Zwei Wildkatzen entkommen dem Krieg - und finden mit Hilfe von DHL ein neues Zuhause
Der Tiger Aleks und Lothar, der Luchs, wurden im vergangenen Jahr in der Ukraine gefunden.
- Aleks, ein weißer Tiger, und Lothar, ein Luchs, wurden aus einem Kriegsgebiet in der Ukraine gerettet.
- Die beiden leben nun dauerhaft und artgerecht im Lincolnshire Wildlife Park in Großbritannien.
- Passend zum World Wildlife Day der Vereinten Nationen macht die Rettungsaktion auf das wachsende Problem illegal gehaltener Wildkatzen aufmerksam - und zeigt, wie wirkungsvoll internationale Zusammenarbeit sein kann.
Bonn - Zwei aus der Ukraine gerettete Wildkatzen - ein weißer Tiger und ein Luchs, die mitten im Krieg aus illegaler Privathaltung zurückgelassen wurden - haben im Lincolnshire Wildlife Park im Vereinigten Königreich ein sicheres, artgerechtes Zuhause gefunden. Die komplexe Mission gelang durch internationale Zusammenarbeit, die auch von DHL unterstützt wurde.

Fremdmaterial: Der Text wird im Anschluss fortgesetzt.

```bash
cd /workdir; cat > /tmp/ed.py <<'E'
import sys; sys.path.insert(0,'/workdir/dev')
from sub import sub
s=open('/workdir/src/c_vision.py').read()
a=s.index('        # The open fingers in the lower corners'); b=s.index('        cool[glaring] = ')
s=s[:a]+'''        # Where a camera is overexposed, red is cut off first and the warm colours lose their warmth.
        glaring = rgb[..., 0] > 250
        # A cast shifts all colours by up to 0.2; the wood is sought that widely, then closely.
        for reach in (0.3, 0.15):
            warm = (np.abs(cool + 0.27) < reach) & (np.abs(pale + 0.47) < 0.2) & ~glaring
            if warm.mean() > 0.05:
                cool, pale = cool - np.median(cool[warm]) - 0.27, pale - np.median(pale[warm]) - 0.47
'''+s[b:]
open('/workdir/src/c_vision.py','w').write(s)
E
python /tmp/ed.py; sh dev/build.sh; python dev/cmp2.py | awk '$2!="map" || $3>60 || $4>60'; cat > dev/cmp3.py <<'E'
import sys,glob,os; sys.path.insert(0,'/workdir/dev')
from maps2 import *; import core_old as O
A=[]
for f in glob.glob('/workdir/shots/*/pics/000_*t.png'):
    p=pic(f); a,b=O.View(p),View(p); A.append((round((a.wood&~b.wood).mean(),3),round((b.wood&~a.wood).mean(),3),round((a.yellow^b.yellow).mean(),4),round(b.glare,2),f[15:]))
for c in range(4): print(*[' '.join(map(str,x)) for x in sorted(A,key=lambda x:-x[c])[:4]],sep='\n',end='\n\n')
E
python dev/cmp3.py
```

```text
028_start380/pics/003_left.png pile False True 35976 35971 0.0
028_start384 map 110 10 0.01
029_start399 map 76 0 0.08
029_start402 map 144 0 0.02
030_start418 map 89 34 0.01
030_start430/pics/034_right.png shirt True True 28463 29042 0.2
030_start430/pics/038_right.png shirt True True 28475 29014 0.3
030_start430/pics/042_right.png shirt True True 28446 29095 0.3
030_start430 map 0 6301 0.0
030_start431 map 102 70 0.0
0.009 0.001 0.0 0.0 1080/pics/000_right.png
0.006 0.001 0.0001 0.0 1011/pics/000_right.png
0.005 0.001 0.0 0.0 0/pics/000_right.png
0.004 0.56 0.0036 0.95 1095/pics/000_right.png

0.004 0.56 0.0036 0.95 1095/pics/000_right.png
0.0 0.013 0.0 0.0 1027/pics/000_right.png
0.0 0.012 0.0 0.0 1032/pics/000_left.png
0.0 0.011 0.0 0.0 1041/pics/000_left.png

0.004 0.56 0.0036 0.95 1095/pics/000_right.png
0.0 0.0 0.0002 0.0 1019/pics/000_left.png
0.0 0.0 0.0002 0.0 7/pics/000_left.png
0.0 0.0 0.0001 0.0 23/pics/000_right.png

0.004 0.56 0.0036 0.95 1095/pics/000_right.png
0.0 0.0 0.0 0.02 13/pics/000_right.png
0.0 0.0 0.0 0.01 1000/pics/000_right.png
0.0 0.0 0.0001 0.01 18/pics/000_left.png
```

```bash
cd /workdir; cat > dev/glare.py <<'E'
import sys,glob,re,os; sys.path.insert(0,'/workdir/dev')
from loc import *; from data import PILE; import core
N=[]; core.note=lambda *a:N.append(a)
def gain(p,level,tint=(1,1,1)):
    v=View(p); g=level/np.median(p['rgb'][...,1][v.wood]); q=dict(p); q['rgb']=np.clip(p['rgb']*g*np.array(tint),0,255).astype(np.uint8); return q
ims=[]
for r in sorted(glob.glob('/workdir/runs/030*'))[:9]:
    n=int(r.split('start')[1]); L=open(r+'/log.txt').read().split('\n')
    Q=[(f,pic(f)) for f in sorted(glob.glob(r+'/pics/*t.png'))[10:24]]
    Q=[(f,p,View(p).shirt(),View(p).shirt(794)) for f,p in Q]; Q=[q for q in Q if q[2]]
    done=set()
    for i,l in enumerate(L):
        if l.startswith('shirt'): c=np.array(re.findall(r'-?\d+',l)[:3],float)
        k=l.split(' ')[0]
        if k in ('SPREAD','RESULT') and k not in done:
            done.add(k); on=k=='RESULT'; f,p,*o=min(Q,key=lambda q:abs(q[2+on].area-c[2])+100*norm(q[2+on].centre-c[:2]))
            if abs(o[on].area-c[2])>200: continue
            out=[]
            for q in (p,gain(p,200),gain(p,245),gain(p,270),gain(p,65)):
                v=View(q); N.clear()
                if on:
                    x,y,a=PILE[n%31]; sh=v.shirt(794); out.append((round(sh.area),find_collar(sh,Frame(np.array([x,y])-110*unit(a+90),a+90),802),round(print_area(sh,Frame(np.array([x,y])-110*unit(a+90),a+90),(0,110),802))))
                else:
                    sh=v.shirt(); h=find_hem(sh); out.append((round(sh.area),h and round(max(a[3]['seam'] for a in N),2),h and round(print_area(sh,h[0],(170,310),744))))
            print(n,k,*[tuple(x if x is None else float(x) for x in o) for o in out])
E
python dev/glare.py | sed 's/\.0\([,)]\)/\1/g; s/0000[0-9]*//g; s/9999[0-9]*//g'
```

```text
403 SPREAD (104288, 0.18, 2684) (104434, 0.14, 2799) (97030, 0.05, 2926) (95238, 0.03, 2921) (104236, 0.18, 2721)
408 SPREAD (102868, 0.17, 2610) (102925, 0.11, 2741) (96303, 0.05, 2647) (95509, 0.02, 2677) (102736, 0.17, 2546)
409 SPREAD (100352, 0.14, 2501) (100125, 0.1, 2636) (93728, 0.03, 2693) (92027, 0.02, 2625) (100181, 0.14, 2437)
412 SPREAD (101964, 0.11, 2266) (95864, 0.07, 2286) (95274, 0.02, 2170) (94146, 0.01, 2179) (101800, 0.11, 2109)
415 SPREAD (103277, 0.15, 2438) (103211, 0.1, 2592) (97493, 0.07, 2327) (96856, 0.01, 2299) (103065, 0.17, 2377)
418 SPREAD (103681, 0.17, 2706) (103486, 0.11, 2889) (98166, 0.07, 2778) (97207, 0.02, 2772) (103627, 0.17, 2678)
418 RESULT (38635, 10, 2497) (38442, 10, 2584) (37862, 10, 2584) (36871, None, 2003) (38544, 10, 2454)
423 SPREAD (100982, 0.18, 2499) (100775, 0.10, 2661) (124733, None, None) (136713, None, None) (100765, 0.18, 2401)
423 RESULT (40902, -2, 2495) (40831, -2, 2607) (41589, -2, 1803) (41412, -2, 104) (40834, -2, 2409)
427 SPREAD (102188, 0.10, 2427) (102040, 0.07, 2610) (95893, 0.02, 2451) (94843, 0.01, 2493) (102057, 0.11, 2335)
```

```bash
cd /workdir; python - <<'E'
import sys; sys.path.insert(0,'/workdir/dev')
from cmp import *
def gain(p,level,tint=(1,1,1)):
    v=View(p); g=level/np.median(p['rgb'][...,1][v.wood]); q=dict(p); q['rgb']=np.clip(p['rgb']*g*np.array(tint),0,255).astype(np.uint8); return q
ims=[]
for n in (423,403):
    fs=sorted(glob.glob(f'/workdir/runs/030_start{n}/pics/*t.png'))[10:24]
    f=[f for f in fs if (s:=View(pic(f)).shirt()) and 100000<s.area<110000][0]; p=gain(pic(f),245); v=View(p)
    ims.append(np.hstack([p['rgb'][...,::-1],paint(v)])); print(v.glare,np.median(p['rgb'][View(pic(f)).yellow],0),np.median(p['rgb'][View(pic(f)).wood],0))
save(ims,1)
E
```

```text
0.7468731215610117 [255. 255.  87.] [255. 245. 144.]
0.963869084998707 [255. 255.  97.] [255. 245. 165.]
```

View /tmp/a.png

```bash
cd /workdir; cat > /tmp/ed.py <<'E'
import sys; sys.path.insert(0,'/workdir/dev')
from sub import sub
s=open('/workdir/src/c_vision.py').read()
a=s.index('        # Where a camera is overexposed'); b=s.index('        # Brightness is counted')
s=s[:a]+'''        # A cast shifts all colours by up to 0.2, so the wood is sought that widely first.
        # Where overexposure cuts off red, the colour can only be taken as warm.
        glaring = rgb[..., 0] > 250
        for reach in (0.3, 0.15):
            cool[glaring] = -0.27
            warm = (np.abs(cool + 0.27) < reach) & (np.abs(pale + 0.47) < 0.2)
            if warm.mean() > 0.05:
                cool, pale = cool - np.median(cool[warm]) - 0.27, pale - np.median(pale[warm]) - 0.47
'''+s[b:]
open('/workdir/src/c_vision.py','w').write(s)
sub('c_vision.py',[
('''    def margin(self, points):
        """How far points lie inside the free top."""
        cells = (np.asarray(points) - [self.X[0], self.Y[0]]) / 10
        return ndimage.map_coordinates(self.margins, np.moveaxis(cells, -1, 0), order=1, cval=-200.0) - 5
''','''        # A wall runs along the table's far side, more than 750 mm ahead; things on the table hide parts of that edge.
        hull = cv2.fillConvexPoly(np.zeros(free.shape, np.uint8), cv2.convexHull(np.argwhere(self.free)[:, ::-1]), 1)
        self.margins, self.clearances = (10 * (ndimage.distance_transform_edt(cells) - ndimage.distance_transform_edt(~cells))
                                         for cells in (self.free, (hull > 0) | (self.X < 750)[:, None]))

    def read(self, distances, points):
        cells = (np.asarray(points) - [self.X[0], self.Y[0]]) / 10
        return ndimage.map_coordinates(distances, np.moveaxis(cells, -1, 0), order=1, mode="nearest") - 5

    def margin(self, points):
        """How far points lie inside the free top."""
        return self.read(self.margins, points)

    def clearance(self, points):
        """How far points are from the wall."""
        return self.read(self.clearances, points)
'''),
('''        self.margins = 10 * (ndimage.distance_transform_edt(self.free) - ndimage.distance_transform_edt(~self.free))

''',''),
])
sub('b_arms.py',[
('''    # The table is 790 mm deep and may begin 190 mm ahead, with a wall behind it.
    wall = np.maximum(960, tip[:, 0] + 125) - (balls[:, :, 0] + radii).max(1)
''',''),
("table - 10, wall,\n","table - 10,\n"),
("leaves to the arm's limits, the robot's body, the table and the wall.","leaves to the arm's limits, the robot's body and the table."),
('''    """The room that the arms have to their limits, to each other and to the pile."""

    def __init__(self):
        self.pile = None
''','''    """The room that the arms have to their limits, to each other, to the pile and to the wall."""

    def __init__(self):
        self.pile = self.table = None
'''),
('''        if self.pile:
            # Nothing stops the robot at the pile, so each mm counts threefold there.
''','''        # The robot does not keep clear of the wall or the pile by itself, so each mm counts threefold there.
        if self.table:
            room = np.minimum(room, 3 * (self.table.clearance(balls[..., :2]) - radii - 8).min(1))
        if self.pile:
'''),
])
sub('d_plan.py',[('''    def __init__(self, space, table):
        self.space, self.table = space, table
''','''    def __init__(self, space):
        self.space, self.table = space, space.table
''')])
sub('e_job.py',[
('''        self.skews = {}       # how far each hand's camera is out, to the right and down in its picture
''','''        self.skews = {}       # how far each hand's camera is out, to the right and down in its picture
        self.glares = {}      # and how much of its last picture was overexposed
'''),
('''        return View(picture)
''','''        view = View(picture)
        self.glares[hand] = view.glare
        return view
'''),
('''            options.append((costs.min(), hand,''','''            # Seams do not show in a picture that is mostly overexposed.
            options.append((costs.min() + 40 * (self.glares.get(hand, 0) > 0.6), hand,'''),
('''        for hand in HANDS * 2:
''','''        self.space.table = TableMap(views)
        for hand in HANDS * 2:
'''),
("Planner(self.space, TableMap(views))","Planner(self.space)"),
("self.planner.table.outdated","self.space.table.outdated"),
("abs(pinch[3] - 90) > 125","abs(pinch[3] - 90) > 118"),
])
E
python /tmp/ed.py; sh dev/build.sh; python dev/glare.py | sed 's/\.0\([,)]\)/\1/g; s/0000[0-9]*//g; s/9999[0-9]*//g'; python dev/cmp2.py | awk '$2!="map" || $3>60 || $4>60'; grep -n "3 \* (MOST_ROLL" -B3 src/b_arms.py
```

Eine Geschichte von Vernachlässigung - und Überleben
Aleks wurde von ukrainischen Soldaten nahe Charkiw entdeckt. Sein Zustand war sehr schlecht: Er litt an Parasiten, Hautinfektionen, Mangelernährung, Dehydrierung sowie beeinträchtigter Leber- und Nierenfunktion. Er war so geschwächt, dass er nicht mehr stehen konnte. Sein früherer Besitzer hatte ihn zurückgelassen, als der Krieg sich ausweitete.
Auch der Luchs Lothar scheint ein ähnliches Martyrium durchlebt zu haben. Offizielle Zahlen gibt es nicht, doch NGOs berichten von einer konstanten Zahl illegal gehaltener Wildkatzen in Privathaushalten. Viele werden als Jungtiere angeschafft und später ausgesetzt, wenn sie zu gefährlich, zu teuer oder schlicht nicht mehr erwünscht sind.
Beide Tiere wurden zunächst ins Wild Animals Rescue Center in der Ukraine gebracht. Von dort starteten Aleks und Lothar ihre rund 2.600 Kilometer lange Reise in einem speziell ausgerüsteten, temperaturgeregelten Transport zum Lincolnshire Wildlife Park im britischen Boston.
Eine sorgfältig geplante Reise
Am 25. Februar 2026 begannen Aleks und Lothar ihre Reise - unter tierärztlicher Aufsicht und in speziell angefertigten Transportkisten an Bord eines großen Transporters. Sie fuhren von der Ukraine nach Calais (Frankreich), durch den Eurotunnel nach Großbritannien und setzten ihre Fahrt auf der Straße bis zum Lincolnshire Wildlife Park fort. Dort wurden sie am 27. Februar 2026 von einem Tierarzt untersucht und anschließend in ein eigens für sie gebautes Gehege gebracht.
Der Lincolnshire Wildlife Park gehört zu den größten britischen Einrichtungen, die Tieren lebenslangen Schutz bieten. Steve Nichols, Leiter des Lincolnshire Wildlife Parks, erklärt: "Aleks und Lothar wurden in Gefangenschaft geboren und würden in der Wildnis nicht überleben. Ihnen fehlen grundlegende Instinkte wie das Jagen. Einrichtungen wie unsere sind die einzige Möglichkeit, solchen Tieren ein sicheres und erfülltes Leben zu ermöglichen."
DHL kann auf eine lange Tradition der Unterstützung und Rettung von Wildtieren zurückblicken. 2024 transportierte das Unternehmen den Schimpansen Chocolat von Kenia nach Großbritannien. Im selben Jahr überführte DHL 25 seltene Bongo-Antilopen von den USA nach Kenia. Auch echte Schwergewichte wie Manatees oder Flusspferde wurden bereits mit DHL transportiert.